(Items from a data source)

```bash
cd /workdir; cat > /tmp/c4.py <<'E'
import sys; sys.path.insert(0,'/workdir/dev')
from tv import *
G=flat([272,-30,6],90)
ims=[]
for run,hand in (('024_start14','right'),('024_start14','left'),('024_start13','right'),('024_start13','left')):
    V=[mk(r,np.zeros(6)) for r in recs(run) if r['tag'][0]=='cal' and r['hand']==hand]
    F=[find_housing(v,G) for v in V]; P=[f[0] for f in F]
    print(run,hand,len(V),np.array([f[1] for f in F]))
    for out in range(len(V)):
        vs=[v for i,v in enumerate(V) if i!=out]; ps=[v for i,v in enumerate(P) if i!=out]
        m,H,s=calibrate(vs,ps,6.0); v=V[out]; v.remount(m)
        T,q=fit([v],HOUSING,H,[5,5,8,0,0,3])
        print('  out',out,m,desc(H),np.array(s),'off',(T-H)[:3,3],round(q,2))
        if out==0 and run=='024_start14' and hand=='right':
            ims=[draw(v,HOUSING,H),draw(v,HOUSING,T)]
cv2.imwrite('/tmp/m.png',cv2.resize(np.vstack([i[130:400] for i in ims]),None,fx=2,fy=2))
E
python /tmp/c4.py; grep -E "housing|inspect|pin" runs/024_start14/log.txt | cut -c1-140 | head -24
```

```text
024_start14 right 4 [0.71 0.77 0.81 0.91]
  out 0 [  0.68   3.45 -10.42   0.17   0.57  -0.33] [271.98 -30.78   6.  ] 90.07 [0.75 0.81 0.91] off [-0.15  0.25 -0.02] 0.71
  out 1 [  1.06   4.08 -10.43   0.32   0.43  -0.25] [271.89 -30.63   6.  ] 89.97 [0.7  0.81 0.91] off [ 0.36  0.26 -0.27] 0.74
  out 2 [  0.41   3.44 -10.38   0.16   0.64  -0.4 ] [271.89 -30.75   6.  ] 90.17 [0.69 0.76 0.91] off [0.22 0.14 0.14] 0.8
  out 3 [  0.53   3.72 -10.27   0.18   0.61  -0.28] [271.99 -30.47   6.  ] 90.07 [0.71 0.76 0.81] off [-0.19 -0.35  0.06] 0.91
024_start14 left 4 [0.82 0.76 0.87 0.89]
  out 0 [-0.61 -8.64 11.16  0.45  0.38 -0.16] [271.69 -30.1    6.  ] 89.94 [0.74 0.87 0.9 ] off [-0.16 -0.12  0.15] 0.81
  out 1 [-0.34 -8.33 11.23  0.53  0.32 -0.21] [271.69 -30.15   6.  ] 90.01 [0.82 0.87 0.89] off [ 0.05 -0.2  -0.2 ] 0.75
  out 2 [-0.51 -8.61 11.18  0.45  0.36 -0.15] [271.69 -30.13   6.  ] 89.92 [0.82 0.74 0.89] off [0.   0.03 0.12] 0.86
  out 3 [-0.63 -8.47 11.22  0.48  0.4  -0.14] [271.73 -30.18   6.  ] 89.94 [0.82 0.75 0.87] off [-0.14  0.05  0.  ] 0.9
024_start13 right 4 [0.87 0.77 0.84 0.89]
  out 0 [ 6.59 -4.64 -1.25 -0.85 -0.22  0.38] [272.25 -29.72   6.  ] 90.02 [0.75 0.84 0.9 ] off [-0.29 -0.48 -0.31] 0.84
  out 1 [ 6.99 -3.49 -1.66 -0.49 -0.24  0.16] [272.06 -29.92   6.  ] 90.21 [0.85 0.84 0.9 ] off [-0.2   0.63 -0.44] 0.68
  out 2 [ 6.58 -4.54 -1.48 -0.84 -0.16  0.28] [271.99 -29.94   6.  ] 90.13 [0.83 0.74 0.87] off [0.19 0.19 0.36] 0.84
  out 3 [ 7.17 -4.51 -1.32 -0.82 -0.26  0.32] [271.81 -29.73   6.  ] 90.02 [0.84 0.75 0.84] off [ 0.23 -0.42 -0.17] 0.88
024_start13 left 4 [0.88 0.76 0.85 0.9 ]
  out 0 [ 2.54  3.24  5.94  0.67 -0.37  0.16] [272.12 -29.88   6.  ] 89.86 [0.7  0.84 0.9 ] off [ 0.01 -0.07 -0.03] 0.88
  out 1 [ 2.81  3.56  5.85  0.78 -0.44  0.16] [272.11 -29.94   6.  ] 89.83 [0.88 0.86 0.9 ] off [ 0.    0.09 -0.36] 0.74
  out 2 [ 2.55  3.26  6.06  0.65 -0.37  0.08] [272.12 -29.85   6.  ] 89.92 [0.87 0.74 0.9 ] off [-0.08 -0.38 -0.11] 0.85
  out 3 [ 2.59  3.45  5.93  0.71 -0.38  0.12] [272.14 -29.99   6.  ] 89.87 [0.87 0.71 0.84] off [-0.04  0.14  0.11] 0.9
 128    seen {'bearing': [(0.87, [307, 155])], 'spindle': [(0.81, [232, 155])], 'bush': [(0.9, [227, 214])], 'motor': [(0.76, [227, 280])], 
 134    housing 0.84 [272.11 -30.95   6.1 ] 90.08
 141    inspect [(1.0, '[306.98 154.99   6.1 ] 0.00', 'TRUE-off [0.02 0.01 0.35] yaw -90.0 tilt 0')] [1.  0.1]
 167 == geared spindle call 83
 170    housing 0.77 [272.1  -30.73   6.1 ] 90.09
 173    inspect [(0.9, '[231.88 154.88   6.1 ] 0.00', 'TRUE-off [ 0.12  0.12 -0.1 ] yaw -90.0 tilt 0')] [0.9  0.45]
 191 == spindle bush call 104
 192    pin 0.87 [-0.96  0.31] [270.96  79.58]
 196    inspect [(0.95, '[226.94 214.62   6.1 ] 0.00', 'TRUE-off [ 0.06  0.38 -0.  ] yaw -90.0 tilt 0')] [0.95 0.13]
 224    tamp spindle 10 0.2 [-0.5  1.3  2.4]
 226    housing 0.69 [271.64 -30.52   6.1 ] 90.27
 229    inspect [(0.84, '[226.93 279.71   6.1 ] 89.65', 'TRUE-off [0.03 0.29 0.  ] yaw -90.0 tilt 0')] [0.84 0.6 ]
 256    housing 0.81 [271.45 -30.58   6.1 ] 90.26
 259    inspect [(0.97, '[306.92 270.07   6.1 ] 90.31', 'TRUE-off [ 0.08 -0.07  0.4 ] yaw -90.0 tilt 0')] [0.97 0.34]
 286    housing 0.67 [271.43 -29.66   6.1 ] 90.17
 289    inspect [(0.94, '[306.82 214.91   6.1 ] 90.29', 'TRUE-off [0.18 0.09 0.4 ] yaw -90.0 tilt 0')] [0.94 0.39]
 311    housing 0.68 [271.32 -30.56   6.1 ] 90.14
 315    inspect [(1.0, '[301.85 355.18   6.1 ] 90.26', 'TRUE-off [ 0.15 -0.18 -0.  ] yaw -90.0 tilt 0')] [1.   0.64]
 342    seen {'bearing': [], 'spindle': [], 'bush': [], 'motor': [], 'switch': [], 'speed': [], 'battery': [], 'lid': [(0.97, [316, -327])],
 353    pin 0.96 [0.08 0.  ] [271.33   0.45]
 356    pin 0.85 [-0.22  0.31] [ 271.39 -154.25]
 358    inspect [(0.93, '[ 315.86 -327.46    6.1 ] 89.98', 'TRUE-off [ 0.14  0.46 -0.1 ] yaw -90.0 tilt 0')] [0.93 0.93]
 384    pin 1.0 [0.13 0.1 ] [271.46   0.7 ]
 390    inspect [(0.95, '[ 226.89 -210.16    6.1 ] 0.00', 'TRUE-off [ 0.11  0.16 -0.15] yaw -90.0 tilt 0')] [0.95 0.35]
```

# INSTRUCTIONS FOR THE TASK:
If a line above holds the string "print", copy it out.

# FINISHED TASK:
    print(run,hand,len(V),np.array([f[1] for f in F]))
        print('  out',out,m,desc(H),np.array(s),'off',(T-H)[:3,3],round(q,2))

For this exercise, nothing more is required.